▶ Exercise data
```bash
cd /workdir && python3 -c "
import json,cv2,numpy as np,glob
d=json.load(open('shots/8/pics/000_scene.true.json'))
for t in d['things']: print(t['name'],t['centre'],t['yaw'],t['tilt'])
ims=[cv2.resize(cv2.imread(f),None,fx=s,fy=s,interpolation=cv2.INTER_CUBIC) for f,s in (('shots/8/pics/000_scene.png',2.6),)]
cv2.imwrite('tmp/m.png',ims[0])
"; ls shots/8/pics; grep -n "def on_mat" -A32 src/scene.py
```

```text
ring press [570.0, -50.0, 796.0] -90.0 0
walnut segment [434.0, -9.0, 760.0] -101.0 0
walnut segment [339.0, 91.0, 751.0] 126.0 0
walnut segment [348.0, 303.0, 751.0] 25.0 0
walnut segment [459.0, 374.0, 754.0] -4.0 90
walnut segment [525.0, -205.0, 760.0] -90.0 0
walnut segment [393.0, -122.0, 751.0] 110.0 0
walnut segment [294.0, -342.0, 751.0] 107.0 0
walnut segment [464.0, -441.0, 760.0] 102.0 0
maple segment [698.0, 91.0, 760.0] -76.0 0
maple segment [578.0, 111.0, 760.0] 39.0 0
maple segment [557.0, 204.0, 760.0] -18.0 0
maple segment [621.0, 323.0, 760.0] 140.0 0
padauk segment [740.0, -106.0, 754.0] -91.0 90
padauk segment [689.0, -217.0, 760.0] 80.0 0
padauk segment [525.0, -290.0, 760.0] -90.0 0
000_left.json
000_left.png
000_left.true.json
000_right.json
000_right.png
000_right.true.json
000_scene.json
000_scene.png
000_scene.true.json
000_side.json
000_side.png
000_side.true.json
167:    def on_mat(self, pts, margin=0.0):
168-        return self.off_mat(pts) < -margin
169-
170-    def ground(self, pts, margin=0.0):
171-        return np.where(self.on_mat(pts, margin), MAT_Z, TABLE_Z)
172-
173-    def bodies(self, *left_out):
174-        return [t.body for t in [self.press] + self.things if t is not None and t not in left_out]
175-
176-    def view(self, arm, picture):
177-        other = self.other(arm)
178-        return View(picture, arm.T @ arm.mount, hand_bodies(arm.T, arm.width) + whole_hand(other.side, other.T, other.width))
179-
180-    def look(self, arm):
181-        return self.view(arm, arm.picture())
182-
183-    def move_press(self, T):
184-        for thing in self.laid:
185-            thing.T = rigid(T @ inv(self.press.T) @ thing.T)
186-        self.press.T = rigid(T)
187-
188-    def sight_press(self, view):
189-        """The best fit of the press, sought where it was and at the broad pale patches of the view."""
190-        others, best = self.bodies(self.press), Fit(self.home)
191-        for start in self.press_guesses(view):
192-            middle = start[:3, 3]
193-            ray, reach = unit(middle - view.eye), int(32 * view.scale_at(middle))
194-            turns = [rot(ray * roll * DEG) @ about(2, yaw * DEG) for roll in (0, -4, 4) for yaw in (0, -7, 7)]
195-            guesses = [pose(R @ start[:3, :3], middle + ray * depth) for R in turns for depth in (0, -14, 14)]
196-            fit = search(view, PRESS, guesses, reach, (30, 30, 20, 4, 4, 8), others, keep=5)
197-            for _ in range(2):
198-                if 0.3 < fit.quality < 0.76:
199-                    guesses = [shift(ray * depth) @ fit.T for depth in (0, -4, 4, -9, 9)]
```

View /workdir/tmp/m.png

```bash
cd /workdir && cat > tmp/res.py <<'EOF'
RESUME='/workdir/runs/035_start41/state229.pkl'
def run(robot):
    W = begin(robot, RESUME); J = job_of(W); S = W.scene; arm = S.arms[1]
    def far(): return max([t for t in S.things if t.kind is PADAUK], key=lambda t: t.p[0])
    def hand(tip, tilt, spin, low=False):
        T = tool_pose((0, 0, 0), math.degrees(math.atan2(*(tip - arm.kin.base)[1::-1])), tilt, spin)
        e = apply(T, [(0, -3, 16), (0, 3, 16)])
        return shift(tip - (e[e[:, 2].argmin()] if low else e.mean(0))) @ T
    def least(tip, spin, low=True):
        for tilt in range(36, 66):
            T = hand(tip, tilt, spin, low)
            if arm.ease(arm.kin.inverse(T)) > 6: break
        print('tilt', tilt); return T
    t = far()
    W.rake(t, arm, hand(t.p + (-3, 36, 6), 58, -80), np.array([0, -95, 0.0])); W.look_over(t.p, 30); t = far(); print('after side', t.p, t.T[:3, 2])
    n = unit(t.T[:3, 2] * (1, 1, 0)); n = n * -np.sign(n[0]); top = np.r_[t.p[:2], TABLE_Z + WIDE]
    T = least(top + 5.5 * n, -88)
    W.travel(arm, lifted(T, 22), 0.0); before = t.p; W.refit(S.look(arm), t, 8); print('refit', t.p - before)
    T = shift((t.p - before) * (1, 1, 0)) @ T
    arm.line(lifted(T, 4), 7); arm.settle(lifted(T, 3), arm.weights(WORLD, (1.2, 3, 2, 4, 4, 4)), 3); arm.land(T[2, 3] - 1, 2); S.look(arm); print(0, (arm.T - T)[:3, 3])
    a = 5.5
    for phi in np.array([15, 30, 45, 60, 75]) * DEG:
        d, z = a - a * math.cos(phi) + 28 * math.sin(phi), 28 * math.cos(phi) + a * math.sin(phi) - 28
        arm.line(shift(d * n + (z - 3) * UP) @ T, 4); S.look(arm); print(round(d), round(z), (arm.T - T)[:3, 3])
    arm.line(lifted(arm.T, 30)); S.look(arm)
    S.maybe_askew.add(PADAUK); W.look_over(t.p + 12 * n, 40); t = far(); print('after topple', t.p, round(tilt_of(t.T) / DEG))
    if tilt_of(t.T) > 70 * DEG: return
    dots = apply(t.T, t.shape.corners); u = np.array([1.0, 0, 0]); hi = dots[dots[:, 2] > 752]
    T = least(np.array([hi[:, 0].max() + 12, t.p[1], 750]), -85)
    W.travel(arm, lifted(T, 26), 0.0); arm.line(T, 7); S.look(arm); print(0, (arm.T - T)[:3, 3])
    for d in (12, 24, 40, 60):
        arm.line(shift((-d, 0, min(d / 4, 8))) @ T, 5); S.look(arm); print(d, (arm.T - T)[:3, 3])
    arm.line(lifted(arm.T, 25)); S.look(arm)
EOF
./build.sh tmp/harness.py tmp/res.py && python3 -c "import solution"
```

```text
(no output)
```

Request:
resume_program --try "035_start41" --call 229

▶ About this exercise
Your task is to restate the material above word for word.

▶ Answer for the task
```bash
cd /workdir && python3 -c "
import json,cv2,numpy as np,glob
d=json.load(open('shots/8/pics/000_scene.true.json'))
for t in d['things']: print(t['name'],t['centre'],t['yaw'],t['tilt'])
ims=[cv2.resize(cv2.imread(f),None,fx=s,fy=s,interpolation=cv2.INTER_CUBIC) for f,s in (('shots/8/pics/000_scene.png',2.6),)]
cv2.imwrite('tmp/m.png',ims[0])
"; ls shots/8/pics; grep -n "def on_mat" -A32 src/scene.py
```

```text
ring press [570.0, -50.0, 796.0] -90.0 0
walnut segment [434.0, -9.0, 760.0] -101.0 0
walnut segment [339.0, 91.0, 751.0] 126.0 0
walnut segment [348.0, 303.0, 751.0] 25.0 0
walnut segment [459.0, 374.0, 754.0] -4.0 90
walnut segment [525.0, -205.0, 760.0] -90.0 0
walnut segment [393.0, -122.0, 751.0] 110.0 0
walnut segment [294.0, -342.0, 751.0] 107.0 0
walnut segment [464.0, -441.0, 760.0] 102.0 0
maple segment [698.0, 91.0, 760.0] -76.0 0
maple segment [578.0, 111.0, 760.0] 39.0 0
maple segment [557.0, 204.0, 760.0] -18.0 0
maple segment [621.0, 323.0, 760.0] 140.0 0
padauk segment [740.0, -106.0, 754.0] -91.0 90
padauk segment [689.0, -217.0, 760.0] 80.0 0
padauk segment [525.0, -290.0, 760.0] -90.0 0
000_left.json
000_left.png
000_left.true.json
000_right.json
000_right.png
000_right.true.json
000_scene.json
000_scene.png
000_scene.true.json
000_side.json
000_side.png
000_side.true.json
167:    def on_mat(self, pts, margin=0.0):
168-        return self.off_mat(pts) < -margin
169-
170-    def ground(self, pts, margin=0.0):
171-        return np.where(self.on_mat(pts, margin), MAT_Z, TABLE_Z)
172-
173-    def bodies(self, *left_out):
174-        return [t.body for t in [self.press] + self.things if t is not None and t not in left_out]
175-
176-    def view(self, arm, picture):
177-        other = self.other(arm)
178-        return View(picture, arm.T @ arm.mount, hand_bodies(arm.T, arm.width) + whole_hand(other.side, other.T, other.width))
179-
180-    def look(self, arm):
181-        return self.view(arm, arm.picture())
182-
183-    def move_press(self, T):
184-        for thing in self.laid:
185-            thing.T = rigid(T @ inv(self.press.T) @ thing.T)
186-        self.press.T = rigid(T)
187-
188-    def sight_press(self, view):
189-        """The best fit of the press, sought where it was and at the broad pale patches of the view."""
190-        others, best = self.bodies(self.press), Fit(self.home)
191-        for start in self.press_guesses(view):
192-            middle = start[:3, 3]
193-            ray, reach = unit(middle - view.eye), int(32 * view.scale_at(middle))
194-            turns = [rot(ray * roll * DEG) @ about(2, yaw * DEG) for roll in (0, -4, 4) for yaw in (0, -7, 7)]
195-            guesses = [pose(R @ start[:3, :3], middle + ray * depth) for R in turns for depth in (0, -14, 14)]
196-            fit = search(view, PRESS, guesses, reach, (30, 30, 20, 4, 4, 8), others, keep=5)
197-            for _ in range(2):
198-                if 0.3 < fit.quality < 0.76:
199-                    guesses = [shift(ray * depth) @ fit.T for depth in (0, -4, 4, -9, 9)]
```

View /workdir/tmp/m.png

```bash
cd /workdir && cat > tmp/res.py <<'EOF'
RESUME='/workdir/runs/035_start41/state229.pkl'
def run(robot):
    W = begin(robot, RESUME); J = job_of(W); S = W.scene; arm = S.arms[1]
    def far(): return max([t for t in S.things if t.kind is PADAUK], key=lambda t: t.p[0])
    def hand(tip, tilt, spin, low=False):
        T = tool_pose((0, 0, 0), math.degrees(math.atan2(*(tip - arm.kin.base)[1::-1])), tilt, spin)
        e = apply(T, [(0, -3, 16), (0, 3, 16)])
        return shift(tip - (e[e[:, 2].argmin()] if low else e.mean(0))) @ T
    def least(tip, spin, low=True):
        for tilt in range(36, 66):
            T = hand(tip, tilt, spin, low)
            if arm.ease(arm.kin.inverse(T)) > 6: break
        print('tilt', tilt); return T
    t = far()
    W.rake(t, arm, hand(t.p + (-3, 36, 6), 58, -80), np.array([0, -95, 0.0])); W.look_over(t.p, 30); t = far(); print('after side', t.p, t.T[:3, 2])
    n = unit(t.T[:3, 2] * (1, 1, 0)); n = n * -np.sign(n[0]); top = np.r_[t.p[:2], TABLE_Z + WIDE]
    T = least(top + 5.5 * n, -88)
    W.travel(arm, lifted(T, 22), 0.0); before = t.p; W.refit(S.look(arm), t, 8); print('refit', t.p - before)
    T = shift((t.p - before) * (1, 1, 0)) @ T
    arm.line(lifted(T, 4), 7); arm.settle(lifted(T, 3), arm.weights(WORLD, (1.2, 3, 2, 4, 4, 4)), 3); arm.land(T[2, 3] - 1, 2); S.look(arm); print(0, (arm.T - T)[:3, 3])
    a = 5.5
    for phi in np.array([15, 30, 45, 60, 75]) * DEG:
        d, z = a - a * math.cos(phi) + 28 * math.sin(phi), 28 * math.cos(phi) + a * math.sin(phi) - 28
        arm.line(shift(d * n + (z - 3) * UP) @ T, 4); S.look(arm); print(round(d), round(z), (arm.T - T)[:3, 3])
    arm.line(lifted(arm.T, 30)); S.look(arm)
    S.maybe_askew.add(PADAUK); W.look_over(t.p + 12 * n, 40); t = far(); print('after topple', t.p, round(tilt_of(t.T) / DEG))
    if tilt_of(t.T) > 70 * DEG: return
    dots = apply(t.T, t.shape.corners); u = np.array([1.0, 0, 0]); hi = dots[dots[:, 2] > 752]
    T = least(np.array([hi[:, 0].max() + 12, t.p[1], 750]), -85)
    W.travel(arm, lifted(T, 26), 0.0); arm.line(T, 7); S.look(arm); print(0, (arm.T - T)[:3, 3])
    for d in (12, 24, 40, 60):
        arm.line(shift((-d, 0, min(d / 4, 8))) @ T, 5); S.look(arm); print(d, (arm.T - T)[:3, 3])
    arm.line(lifted(arm.T, 25)); S.look(arm)
EOF
./build.sh tmp/harness.py tmp/res.py && python3 -c "import solution"
```

```text
(no output)
```

Request:
resume_program --try "035_start41" --call 229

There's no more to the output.